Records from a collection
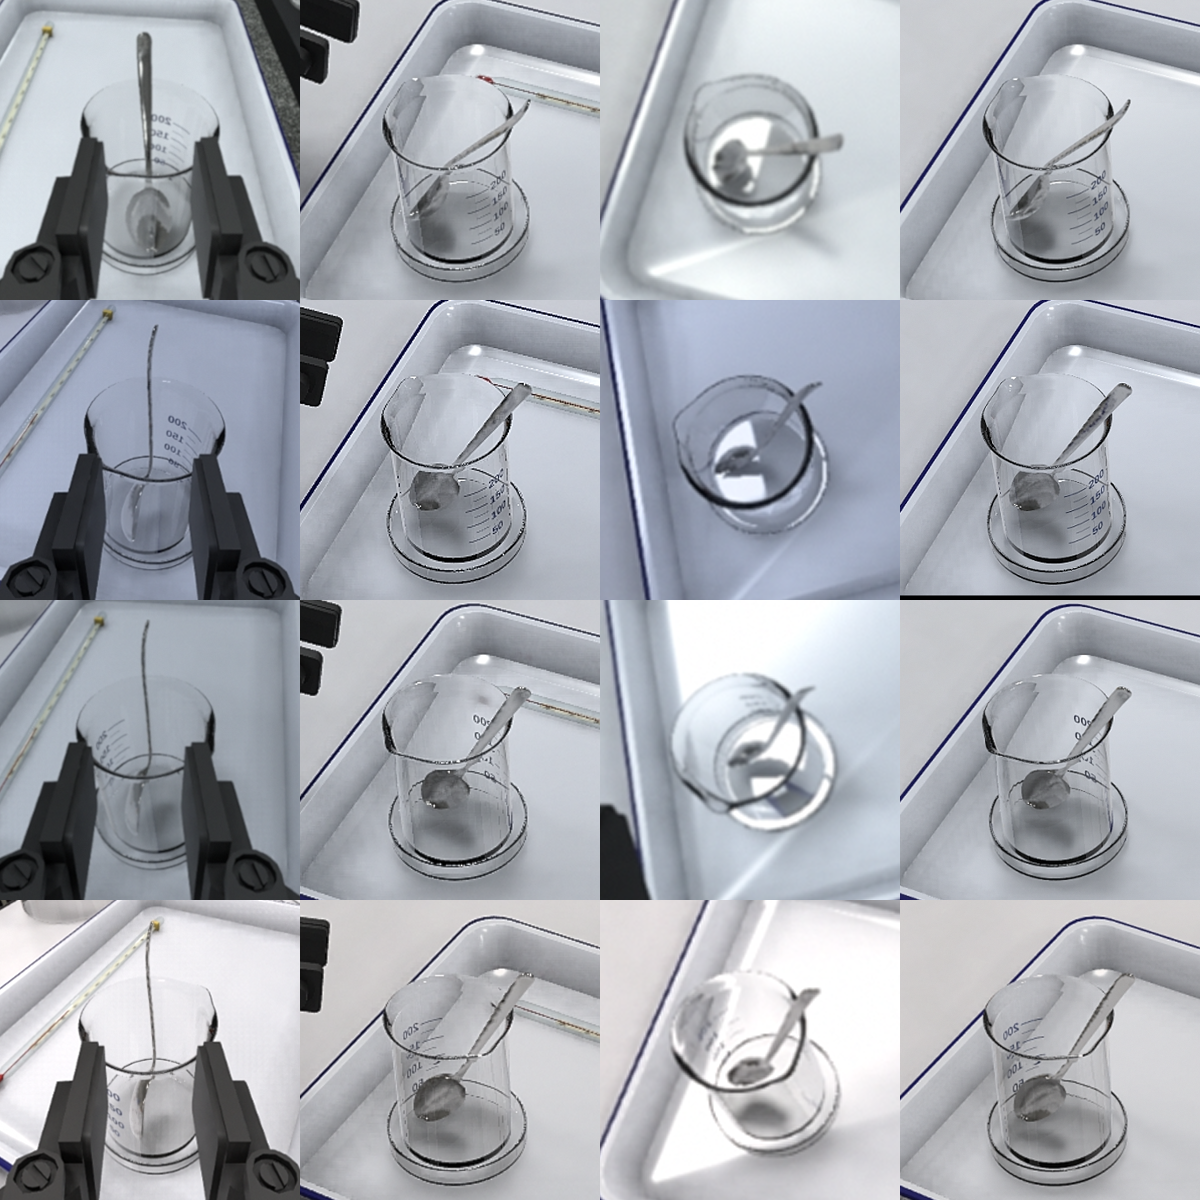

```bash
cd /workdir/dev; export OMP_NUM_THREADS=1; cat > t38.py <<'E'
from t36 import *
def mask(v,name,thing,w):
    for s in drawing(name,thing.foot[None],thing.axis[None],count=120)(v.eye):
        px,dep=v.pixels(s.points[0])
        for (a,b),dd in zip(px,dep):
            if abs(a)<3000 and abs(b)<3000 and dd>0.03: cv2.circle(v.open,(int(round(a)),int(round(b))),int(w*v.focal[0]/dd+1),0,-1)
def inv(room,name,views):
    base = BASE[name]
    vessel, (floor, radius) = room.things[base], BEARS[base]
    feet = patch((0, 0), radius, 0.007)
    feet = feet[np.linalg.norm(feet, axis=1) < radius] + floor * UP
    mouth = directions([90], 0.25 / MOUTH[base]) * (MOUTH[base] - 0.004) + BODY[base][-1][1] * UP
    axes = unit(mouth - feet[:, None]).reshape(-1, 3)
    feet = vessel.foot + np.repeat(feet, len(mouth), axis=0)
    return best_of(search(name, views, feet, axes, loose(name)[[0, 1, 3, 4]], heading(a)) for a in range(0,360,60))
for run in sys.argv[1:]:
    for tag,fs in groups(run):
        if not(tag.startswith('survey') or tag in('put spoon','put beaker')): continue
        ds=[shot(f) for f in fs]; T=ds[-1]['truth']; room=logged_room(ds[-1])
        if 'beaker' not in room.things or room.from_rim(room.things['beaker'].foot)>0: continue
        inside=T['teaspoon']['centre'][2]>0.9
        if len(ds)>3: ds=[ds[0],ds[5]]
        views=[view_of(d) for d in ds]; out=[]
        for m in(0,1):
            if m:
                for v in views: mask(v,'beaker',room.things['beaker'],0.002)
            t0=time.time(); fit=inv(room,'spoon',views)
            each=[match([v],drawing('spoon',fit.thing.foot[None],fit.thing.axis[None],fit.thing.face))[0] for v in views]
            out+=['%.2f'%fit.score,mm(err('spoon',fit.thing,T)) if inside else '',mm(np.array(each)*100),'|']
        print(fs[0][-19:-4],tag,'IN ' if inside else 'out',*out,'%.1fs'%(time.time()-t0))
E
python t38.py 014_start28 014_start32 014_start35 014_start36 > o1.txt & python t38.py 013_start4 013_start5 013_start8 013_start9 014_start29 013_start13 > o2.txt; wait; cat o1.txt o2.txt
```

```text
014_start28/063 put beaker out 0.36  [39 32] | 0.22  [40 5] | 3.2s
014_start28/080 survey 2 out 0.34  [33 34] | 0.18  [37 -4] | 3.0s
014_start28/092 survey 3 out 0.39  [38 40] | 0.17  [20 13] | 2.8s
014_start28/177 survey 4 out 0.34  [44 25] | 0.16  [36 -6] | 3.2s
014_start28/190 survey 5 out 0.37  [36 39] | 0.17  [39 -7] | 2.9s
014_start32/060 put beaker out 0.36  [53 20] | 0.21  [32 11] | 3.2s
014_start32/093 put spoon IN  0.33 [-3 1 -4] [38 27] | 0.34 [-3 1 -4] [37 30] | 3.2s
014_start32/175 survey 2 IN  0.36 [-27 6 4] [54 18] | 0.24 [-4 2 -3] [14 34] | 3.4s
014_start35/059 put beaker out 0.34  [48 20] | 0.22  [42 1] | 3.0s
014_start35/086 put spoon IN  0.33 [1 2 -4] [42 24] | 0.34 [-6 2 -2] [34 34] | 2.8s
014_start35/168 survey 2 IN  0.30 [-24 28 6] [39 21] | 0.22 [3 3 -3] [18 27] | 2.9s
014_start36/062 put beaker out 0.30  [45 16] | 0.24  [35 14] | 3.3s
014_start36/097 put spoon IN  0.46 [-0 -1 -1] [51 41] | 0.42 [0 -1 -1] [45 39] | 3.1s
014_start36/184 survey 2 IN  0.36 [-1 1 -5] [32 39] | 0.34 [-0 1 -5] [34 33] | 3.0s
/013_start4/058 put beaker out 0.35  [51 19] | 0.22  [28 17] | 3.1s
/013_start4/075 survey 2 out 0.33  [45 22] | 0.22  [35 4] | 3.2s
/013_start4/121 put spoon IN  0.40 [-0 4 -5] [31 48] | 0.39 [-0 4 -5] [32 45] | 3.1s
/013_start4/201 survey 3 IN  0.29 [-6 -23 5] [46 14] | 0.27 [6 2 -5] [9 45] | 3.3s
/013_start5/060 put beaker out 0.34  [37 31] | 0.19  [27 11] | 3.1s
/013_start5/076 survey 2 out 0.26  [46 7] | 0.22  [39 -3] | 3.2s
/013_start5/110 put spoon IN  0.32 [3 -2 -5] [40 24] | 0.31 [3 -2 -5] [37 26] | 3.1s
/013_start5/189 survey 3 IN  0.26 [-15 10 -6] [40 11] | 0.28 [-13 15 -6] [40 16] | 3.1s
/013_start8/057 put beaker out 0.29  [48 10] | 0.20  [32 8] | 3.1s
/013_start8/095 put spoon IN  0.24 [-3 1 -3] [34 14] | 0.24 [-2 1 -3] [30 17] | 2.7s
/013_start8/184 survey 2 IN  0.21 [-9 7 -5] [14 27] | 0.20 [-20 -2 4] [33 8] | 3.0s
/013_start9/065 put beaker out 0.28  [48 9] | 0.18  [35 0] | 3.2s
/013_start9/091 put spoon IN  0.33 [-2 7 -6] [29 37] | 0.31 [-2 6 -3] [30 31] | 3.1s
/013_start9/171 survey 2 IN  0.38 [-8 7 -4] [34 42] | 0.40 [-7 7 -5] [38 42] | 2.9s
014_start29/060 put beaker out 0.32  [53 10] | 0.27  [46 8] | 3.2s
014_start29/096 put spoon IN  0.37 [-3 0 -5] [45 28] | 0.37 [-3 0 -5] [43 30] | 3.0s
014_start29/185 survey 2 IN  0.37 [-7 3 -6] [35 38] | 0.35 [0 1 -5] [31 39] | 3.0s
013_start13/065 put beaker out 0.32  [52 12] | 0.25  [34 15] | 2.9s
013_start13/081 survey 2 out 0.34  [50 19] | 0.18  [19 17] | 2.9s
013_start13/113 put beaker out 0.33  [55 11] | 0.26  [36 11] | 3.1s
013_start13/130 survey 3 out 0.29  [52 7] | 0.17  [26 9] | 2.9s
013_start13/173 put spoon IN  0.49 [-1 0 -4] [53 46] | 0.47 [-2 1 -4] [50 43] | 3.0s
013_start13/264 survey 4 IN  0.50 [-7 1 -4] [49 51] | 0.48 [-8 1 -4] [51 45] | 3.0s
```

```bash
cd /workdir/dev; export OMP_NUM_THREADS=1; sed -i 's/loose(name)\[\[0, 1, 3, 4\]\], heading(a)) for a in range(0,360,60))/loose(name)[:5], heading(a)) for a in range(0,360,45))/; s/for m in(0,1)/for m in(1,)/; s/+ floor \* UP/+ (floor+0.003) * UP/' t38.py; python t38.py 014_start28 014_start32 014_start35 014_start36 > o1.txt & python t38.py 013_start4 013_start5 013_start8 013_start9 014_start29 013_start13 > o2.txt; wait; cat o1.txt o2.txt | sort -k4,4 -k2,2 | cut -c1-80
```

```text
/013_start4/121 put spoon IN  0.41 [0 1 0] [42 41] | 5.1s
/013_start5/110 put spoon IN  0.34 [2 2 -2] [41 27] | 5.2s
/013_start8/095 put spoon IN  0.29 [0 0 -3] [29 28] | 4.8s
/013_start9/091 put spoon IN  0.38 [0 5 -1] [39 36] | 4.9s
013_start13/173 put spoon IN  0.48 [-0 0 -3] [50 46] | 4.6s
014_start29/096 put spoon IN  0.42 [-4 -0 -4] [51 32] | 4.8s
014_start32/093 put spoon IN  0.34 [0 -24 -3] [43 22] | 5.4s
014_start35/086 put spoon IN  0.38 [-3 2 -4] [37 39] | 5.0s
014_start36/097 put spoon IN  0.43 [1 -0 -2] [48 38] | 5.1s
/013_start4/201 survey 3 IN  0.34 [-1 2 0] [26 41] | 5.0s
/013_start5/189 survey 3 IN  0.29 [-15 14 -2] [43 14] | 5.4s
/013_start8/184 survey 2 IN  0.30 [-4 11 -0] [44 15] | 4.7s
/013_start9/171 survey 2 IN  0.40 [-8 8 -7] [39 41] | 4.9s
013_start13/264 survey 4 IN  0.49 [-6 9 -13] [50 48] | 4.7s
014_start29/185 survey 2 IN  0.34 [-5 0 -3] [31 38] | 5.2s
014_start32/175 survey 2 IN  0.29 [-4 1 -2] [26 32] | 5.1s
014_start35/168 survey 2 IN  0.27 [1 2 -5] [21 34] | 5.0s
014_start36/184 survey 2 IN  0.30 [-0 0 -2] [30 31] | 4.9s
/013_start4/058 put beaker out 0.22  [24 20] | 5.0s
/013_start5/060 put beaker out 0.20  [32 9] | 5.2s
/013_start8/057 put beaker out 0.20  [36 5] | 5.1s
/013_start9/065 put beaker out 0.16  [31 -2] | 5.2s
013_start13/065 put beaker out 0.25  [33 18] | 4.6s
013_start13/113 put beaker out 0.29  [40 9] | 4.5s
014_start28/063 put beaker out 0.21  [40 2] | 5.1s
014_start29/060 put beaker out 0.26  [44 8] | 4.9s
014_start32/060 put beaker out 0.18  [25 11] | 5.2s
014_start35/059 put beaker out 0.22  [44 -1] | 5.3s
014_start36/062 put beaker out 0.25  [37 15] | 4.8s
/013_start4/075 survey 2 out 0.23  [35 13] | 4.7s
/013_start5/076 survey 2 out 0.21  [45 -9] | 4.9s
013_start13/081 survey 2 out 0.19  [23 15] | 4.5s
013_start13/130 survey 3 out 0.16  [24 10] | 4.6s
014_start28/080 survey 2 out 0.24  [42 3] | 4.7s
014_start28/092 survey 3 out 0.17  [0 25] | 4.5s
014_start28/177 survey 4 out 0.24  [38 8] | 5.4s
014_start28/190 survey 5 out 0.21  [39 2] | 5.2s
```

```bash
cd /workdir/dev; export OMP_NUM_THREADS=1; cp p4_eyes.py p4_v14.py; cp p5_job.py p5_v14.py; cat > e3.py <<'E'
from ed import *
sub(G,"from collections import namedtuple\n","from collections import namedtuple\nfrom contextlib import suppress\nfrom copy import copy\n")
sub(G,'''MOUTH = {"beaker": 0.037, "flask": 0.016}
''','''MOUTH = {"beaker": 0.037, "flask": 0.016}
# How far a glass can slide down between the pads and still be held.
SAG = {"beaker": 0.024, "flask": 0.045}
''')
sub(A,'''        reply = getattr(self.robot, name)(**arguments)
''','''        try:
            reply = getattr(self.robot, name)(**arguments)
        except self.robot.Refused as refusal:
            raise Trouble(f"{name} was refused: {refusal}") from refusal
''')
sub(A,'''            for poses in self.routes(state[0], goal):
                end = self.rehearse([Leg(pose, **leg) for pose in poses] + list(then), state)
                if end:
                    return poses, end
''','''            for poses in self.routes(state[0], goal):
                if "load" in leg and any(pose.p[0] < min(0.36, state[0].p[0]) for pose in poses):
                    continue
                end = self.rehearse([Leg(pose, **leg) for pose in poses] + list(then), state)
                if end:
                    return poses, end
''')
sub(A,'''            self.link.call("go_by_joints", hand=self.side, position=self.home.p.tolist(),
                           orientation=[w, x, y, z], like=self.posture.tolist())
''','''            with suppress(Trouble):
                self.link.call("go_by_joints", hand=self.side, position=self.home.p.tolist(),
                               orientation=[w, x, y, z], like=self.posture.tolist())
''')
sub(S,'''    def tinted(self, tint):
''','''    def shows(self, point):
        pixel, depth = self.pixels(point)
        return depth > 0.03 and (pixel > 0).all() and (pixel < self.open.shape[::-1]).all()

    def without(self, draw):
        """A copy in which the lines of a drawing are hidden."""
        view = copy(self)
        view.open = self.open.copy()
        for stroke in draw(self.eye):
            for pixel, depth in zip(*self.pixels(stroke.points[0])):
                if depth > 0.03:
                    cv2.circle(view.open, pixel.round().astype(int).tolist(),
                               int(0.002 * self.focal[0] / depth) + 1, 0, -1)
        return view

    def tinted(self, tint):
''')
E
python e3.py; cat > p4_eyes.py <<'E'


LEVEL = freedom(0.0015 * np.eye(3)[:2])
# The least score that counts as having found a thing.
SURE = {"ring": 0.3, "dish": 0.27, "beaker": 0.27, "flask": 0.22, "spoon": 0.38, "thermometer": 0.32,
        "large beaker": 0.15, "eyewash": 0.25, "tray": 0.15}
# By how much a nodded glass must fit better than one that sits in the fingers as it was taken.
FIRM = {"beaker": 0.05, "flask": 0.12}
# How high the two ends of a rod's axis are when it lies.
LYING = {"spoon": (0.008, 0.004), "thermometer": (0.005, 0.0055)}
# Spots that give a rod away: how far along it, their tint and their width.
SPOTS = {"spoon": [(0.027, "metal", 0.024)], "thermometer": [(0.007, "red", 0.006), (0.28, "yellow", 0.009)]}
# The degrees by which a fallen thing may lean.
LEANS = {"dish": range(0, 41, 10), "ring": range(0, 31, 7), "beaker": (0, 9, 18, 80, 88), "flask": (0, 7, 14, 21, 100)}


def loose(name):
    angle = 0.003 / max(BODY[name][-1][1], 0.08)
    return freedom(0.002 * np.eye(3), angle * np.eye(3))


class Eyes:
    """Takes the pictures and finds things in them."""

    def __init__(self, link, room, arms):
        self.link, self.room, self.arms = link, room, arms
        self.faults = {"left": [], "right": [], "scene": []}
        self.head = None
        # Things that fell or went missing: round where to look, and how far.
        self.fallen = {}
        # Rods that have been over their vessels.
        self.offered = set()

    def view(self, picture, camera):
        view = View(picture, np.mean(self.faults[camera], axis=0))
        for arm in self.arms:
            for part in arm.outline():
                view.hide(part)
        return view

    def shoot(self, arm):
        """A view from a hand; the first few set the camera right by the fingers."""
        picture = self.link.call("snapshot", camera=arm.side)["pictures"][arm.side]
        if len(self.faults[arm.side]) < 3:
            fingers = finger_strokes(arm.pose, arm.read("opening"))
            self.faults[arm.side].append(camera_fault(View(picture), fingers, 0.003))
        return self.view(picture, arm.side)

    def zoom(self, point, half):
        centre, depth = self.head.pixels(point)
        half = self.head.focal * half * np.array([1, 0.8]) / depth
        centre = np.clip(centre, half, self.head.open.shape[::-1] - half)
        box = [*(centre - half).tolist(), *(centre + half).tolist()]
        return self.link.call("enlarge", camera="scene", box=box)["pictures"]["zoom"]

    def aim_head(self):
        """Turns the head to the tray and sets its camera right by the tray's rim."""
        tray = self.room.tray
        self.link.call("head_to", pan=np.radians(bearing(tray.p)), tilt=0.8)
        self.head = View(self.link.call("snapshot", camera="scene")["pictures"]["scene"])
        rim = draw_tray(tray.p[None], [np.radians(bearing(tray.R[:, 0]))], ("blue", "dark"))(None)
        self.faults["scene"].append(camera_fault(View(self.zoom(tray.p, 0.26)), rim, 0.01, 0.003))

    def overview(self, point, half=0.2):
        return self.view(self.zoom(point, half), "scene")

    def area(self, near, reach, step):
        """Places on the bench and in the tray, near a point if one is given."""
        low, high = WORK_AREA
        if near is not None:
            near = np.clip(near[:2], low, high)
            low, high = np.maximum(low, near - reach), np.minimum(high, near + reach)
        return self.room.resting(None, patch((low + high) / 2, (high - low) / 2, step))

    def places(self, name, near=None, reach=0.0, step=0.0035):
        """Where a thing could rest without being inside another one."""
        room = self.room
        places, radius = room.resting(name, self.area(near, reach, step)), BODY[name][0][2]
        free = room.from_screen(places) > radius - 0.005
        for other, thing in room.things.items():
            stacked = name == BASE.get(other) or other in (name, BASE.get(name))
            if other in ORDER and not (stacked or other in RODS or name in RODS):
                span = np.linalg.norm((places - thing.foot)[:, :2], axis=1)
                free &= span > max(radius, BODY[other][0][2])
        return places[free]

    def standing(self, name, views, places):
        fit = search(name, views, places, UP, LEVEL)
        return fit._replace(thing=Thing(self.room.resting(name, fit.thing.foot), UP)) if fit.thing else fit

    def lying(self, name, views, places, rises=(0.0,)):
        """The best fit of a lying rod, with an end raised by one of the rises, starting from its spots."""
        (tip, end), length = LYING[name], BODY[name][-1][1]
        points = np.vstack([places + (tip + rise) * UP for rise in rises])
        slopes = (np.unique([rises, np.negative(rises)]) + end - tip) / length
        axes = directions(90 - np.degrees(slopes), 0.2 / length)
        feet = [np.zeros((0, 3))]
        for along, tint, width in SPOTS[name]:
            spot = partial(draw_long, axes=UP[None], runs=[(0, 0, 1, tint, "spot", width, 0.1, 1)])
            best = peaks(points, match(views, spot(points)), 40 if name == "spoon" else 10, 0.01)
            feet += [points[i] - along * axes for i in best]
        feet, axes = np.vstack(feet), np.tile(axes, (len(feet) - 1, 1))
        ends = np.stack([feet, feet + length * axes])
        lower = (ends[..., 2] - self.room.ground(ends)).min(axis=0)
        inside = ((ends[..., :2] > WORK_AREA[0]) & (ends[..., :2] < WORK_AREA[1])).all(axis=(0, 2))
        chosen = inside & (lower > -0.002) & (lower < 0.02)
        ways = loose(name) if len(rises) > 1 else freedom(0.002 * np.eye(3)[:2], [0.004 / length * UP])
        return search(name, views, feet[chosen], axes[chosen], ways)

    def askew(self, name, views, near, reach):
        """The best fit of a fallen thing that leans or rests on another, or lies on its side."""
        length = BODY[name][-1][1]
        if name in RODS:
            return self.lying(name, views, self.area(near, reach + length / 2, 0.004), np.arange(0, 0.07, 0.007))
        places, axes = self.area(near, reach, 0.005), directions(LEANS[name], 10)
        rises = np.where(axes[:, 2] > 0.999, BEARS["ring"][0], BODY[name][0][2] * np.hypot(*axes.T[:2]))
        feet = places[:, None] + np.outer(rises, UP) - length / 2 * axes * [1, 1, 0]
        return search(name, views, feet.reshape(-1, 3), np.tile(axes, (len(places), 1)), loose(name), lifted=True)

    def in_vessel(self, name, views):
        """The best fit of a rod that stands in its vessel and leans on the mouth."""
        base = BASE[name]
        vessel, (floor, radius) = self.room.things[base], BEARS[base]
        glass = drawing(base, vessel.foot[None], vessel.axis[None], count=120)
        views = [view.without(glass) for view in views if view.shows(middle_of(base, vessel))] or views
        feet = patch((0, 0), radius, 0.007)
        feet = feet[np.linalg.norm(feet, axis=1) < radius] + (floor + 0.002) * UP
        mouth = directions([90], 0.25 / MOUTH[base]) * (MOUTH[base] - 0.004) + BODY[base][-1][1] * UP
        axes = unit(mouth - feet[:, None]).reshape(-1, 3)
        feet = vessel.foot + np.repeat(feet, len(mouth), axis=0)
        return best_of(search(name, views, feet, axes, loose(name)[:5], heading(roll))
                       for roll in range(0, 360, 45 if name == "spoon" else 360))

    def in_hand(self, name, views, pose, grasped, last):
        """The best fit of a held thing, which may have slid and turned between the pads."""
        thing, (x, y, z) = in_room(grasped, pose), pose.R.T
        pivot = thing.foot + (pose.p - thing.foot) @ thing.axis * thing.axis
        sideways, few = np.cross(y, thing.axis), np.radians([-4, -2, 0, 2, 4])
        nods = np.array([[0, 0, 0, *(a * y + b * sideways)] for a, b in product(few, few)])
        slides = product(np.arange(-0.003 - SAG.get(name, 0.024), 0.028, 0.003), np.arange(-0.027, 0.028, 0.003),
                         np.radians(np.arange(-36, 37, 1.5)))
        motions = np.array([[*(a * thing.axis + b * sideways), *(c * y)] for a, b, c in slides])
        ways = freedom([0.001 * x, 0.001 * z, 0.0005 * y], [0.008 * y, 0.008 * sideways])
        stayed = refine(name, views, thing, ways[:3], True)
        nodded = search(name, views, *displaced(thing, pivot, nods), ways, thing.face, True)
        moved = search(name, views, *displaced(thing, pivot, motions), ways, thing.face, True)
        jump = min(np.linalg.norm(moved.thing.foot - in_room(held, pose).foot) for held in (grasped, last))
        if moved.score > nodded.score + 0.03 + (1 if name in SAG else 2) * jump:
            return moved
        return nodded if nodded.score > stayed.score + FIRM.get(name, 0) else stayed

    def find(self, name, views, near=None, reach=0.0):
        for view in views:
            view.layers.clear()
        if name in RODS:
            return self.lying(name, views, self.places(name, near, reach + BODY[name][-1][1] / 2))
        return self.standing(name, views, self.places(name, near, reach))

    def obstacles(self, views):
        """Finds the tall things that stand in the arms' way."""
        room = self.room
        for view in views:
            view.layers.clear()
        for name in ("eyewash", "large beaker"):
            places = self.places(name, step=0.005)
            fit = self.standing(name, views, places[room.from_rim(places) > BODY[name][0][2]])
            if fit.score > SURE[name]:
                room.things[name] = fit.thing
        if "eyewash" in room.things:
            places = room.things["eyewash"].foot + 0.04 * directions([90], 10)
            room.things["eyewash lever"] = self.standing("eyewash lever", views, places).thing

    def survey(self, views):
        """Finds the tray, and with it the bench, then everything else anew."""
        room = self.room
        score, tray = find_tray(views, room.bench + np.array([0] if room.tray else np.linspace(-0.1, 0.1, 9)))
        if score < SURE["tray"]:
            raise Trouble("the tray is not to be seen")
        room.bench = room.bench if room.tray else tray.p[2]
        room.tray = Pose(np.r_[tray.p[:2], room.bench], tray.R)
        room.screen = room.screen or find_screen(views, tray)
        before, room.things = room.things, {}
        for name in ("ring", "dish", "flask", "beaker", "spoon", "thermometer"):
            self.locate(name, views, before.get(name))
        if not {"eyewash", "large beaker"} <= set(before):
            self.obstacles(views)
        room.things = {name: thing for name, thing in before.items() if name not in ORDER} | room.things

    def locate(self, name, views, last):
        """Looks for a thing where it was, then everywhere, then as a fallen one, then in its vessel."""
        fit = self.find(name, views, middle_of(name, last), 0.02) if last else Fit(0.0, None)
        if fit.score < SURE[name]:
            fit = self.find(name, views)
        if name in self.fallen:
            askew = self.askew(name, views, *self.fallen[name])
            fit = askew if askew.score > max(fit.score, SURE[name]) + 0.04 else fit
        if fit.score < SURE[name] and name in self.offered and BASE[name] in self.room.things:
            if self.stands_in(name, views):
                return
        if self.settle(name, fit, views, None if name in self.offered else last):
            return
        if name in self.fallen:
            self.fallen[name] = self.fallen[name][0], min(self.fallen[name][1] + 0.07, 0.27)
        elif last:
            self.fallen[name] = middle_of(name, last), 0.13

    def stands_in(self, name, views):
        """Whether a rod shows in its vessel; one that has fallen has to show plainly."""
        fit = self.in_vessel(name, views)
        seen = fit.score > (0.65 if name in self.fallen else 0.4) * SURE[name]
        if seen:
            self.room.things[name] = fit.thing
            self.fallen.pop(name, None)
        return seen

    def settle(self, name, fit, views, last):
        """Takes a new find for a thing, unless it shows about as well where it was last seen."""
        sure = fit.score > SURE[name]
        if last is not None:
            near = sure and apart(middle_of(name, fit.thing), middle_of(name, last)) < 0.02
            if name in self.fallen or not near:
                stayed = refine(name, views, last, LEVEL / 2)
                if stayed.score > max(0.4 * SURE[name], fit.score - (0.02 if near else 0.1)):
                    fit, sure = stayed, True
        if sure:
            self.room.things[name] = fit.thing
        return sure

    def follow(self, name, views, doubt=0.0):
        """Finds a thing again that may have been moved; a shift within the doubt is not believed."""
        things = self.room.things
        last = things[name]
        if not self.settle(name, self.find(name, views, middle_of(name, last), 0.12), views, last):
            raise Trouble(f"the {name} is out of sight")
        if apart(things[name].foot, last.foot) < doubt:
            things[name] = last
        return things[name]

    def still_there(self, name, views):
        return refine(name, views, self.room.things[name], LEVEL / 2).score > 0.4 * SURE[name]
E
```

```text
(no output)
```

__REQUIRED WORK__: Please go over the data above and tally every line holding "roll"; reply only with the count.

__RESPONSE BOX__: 2